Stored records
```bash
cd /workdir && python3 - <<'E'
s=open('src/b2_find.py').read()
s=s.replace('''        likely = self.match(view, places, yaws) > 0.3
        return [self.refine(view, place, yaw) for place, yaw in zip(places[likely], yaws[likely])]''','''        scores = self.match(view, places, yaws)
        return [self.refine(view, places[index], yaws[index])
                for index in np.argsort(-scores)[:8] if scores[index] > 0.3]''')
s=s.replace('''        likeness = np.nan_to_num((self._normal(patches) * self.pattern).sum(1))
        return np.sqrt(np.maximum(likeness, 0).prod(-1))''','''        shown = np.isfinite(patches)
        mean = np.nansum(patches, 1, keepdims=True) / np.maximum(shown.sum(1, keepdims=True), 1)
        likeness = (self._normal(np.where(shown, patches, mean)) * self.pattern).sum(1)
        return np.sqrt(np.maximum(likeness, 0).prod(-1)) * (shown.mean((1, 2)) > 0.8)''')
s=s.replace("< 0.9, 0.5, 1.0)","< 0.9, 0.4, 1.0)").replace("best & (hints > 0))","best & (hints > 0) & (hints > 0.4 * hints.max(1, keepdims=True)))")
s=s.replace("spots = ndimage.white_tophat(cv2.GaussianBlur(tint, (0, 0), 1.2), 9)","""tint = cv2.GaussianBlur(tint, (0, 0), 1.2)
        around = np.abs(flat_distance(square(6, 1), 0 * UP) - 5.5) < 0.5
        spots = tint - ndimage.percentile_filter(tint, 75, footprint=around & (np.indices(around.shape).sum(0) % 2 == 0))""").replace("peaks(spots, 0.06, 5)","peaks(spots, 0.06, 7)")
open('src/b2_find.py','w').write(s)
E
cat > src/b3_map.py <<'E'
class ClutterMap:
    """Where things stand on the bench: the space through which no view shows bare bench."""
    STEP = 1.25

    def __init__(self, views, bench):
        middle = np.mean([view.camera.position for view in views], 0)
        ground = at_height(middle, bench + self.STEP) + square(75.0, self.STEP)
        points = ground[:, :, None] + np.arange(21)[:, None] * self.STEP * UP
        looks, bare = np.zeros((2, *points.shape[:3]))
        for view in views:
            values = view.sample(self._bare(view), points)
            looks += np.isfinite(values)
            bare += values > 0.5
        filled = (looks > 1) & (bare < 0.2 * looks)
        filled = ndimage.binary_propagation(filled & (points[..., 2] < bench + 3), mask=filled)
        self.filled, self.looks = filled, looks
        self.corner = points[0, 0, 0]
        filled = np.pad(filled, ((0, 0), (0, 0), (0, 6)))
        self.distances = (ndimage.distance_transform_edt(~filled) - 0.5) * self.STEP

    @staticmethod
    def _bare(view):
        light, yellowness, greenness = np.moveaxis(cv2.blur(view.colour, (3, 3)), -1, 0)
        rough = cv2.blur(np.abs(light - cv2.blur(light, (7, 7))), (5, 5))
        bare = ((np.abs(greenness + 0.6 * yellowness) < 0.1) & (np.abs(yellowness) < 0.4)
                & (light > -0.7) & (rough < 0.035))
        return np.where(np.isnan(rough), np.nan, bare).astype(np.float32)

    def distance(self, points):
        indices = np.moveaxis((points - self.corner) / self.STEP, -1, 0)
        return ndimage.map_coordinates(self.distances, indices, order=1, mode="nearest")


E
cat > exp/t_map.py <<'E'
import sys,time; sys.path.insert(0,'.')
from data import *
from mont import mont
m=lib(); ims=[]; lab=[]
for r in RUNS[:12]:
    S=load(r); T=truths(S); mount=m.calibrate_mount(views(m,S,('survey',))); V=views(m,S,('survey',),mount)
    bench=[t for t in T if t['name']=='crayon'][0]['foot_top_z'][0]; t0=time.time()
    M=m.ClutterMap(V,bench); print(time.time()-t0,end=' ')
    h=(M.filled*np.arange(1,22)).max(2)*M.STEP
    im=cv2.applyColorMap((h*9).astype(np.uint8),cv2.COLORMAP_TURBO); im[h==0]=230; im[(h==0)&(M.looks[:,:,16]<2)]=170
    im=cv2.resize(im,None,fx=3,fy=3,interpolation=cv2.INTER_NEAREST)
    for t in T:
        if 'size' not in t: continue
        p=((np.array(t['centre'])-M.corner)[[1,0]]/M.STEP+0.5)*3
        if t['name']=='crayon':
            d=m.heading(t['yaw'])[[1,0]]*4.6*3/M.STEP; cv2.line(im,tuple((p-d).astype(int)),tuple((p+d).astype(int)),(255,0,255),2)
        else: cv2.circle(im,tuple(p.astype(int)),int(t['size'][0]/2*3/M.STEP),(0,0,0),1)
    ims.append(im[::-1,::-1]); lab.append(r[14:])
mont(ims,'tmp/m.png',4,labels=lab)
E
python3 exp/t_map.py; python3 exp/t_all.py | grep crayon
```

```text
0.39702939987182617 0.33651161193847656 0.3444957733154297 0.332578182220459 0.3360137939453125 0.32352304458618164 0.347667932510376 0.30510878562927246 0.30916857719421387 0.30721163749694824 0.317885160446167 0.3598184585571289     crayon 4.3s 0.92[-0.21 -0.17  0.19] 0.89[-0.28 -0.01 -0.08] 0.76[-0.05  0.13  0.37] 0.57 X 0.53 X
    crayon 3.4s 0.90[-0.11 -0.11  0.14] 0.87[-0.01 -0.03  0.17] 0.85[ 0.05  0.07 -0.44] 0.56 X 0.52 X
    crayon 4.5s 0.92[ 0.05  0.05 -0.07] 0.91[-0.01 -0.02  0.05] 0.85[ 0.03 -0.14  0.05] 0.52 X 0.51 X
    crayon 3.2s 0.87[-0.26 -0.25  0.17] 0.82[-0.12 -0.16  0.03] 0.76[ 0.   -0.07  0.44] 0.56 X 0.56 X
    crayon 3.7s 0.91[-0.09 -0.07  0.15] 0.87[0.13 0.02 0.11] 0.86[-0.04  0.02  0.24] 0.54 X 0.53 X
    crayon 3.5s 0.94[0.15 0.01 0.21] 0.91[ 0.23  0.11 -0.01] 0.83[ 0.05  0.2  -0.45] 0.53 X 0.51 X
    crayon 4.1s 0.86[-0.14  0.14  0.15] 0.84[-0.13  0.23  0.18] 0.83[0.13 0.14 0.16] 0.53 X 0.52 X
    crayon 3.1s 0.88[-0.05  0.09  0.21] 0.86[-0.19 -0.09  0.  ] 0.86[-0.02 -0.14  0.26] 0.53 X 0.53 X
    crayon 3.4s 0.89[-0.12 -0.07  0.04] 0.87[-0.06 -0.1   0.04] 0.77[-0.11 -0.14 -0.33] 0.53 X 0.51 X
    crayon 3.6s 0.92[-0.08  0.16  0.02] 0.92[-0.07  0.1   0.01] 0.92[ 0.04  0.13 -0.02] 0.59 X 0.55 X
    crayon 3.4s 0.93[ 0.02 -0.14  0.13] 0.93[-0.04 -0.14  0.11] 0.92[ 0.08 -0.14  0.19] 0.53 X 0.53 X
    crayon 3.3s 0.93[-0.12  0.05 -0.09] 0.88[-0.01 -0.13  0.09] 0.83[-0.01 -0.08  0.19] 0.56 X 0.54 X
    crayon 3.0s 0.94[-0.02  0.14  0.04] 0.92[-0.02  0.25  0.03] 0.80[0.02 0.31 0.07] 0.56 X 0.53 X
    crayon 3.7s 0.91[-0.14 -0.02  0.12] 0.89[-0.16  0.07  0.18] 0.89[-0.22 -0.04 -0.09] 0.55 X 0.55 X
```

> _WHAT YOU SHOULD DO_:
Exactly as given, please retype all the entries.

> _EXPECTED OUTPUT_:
```bash
cd /workdir && python3 - <<'E'
s=open('src/b2_find.py').read()
s=s.replace('''        likely = self.match(view, places, yaws) > 0.3
        return [self.refine(view, place, yaw) for place, yaw in zip(places[likely], yaws[likely])]''','''        scores = self.match(view, places, yaws)
        return [self.refine(view, places[index], yaws[index])
                for index in np.argsort(-scores)[:8] if scores[index] > 0.3]''')
s=s.replace('''        likeness = np.nan_to_num((self._normal(patches) * self.pattern).sum(1))
        return np.sqrt(np.maximum(likeness, 0).prod(-1))''','''        shown = np.isfinite(patches)
        mean = np.nansum(patches, 1, keepdims=True) / np.maximum(shown.sum(1, keepdims=True), 1)
        likeness = (self._normal(np.where(shown, patches, mean)) * self.pattern).sum(1)
        return np.sqrt(np.maximum(likeness, 0).prod(-1)) * (shown.mean((1, 2)) > 0.8)''')
s=s.replace("< 0.9, 0.5, 1.0)","< 0.9, 0.4, 1.0)").replace("best & (hints > 0))","best & (hints > 0) & (hints > 0.4 * hints.max(1, keepdims=True)))")
s=s.replace("spots = ndimage.white_tophat(cv2.GaussianBlur(tint, (0, 0), 1.2), 9)","""tint = cv2.GaussianBlur(tint, (0, 0), 1.2)
        around = np.abs(flat_distance(square(6, 1), 0 * UP) - 5.5) < 0.5
        spots = tint - ndimage.percentile_filter(tint, 75, footprint=around & (np.indices(around.shape).sum(0) % 2 == 0))""").replace("peaks(spots, 0.06, 5)","peaks(spots, 0.06, 7)")
open('src/b2_find.py','w').write(s)
E
cat > src/b3_map.py <<'E'
class ClutterMap:
    """Where things stand on the bench: the space through which no view shows bare bench."""
    STEP = 1.25

    def __init__(self, views, bench):
        middle = np.mean([view.camera.position for view in views], 0)
        ground = at_height(middle, bench + self.STEP) + square(75.0, self.STEP)
        points = ground[:, :, None] + np.arange(21)[:, None] * self.STEP * UP
        looks, bare = np.zeros((2, *points.shape[:3]))
        for view in views:
            values = view.sample(self._bare(view), points)
            looks += np.isfinite(values)
            bare += values > 0.5
        filled = (looks > 1) & (bare < 0.2 * looks)
        filled = ndimage.binary_propagation(filled & (points[..., 2] < bench + 3), mask=filled)
        self.filled, self.looks = filled, looks
        self.corner = points[0, 0, 0]
        filled = np.pad(filled, ((0, 0), (0, 0), (0, 6)))
        self.distances = (ndimage.distance_transform_edt(~filled) - 0.5) * self.STEP

    @staticmethod
    def _bare(view):
        light, yellowness, greenness = np.moveaxis(cv2.blur(view.colour, (3, 3)), -1, 0)
        rough = cv2.blur(np.abs(light - cv2.blur(light, (7, 7))), (5, 5))
        bare = ((np.abs(greenness + 0.6 * yellowness) < 0.1) & (np.abs(yellowness) < 0.4)
                & (light > -0.7) & (rough < 0.035))
        return np.where(np.isnan(rough), np.nan, bare).astype(np.float32)

    def distance(self, points):
        indices = np.moveaxis((points - self.corner) / self.STEP, -1, 0)
        return ndimage.map_coordinates(self.distances, indices, order=1, mode="nearest")


E
cat > exp/t_map.py <<'E'
import sys,time; sys.path.insert(0,'.')
from data import *
from mont import mont
m=lib(); ims=[]; lab=[]
for r in RUNS[:12]:
    S=load(r); T=truths(S); mount=m.calibrate_mount(views(m,S,('survey',))); V=views(m,S,('survey',),mount)
    bench=[t for t in T if t['name']=='crayon'][0]['foot_top_z'][0]; t0=time.time()
    M=m.ClutterMap(V,bench); print(time.time()-t0,end=' ')
    h=(M.filled*np.arange(1,22)).max(2)*M.STEP
    im=cv2.applyColorMap((h*9).astype(np.uint8),cv2.COLORMAP_TURBO); im[h==0]=230; im[(h==0)&(M.looks[:,:,16]<2)]=170
    im=cv2.resize(im,None,fx=3,fy=3,interpolation=cv2.INTER_NEAREST)
    for t in T:
        if 'size' not in t: continue
        p=((np.array(t['centre'])-M.corner)[[1,0]]/M.STEP+0.5)*3
        if t['name']=='crayon':
            d=m.heading(t['yaw'])[[1,0]]*4.6*3/M.STEP; cv2.line(im,tuple((p-d).astype(int)),tuple((p+d).astype(int)),(255,0,255),2)
        else: cv2.circle(im,tuple(p.astype(int)),int(t['size'][0]/2*3/M.STEP),(0,0,0),1)
    ims.append(im[::-1,::-1]); lab.append(r[14:])
mont(ims,'tmp/m.png',4,labels=lab)
E
python3 exp/t_map.py; python3 exp/t_all.py | grep crayon
```

```text
0.39702939987182617 0.33651161193847656 0.3444957733154297 0.332578182220459 0.3360137939453125 0.32352304458618164 0.347667932510376 0.30510878562927246 0.30916857719421387 0.30721163749694824 0.317885160446167 0.3598184585571289     crayon 4.3s 0.92[-0.21 -0.17  0.19] 0.89[-0.28 -0.01 -0.08] 0.76[-0.05  0.13  0.37] 0.57 X 0.53 X
    crayon 3.4s 0.90[-0.11 -0.11  0.14] 0.87[-0.01 -0.03  0.17] 0.85[ 0.05  0.07 -0.44] 0.56 X 0.52 X
    crayon 4.5s 0.92[ 0.05  0.05 -0.07] 0.91[-0.01 -0.02  0.05] 0.85[ 0.03 -0.14  0.05] 0.52 X 0.51 X
    crayon 3.2s 0.87[-0.26 -0.25  0.17] 0.82[-0.12 -0.16  0.03] 0.76[ 0.   -0.07  0.44] 0.56 X 0.56 X
    crayon 3.7s 0.91[-0.09 -0.07  0.15] 0.87[0.13 0.02 0.11] 0.86[-0.04  0.02  0.24] 0.54 X 0.53 X
    crayon 3.5s 0.94[0.15 0.01 0.21] 0.91[ 0.23  0.11 -0.01] 0.83[ 0.05  0.2  -0.45] 0.53 X 0.51 X
    crayon 4.1s 0.86[-0.14  0.14  0.15] 0.84[-0.13  0.23  0.18] 0.83[0.13 0.14 0.16] 0.53 X 0.52 X
    crayon 3.1s 0.88[-0.05  0.09  0.21] 0.86[-0.19 -0.09  0.  ] 0.86[-0.02 -0.14  0.26] 0.53 X 0.53 X
    crayon 3.4s 0.89[-0.12 -0.07  0.04] 0.87[-0.06 -0.1   0.04] 0.77[-0.11 -0.14 -0.33] 0.53 X 0.51 X
    crayon 3.6s 0.92[-0.08  0.16  0.02] 0.92[-0.07  0.1   0.01] 0.92[ 0.04  0.13 -0.02] 0.59 X 0.55 X
    crayon 3.4s 0.93[ 0.02 -0.14  0.13] 0.93[-0.04 -0.14  0.11] 0.92[ 0.08 -0.14  0.19] 0.53 X 0.53 X
    crayon 3.3s 0.93[-0.12  0.05 -0.09] 0.88[-0.01 -0.13  0.09] 0.83[-0.01 -0.08  0.19] 0.56 X 0.54 X
    crayon 3.0s 0.94[-0.02  0.14  0.04] 0.92[-0.02  0.25  0.03] 0.80[0.02 0.31 0.07] 0.56 X 0.53 X
    crayon 3.7s 0.91[-0.14 -0.02  0.12] 0.89[-0.16  0.07  0.18] 0.89[-0.22 -0.04 -0.09] 0.55 X 0.55 X
```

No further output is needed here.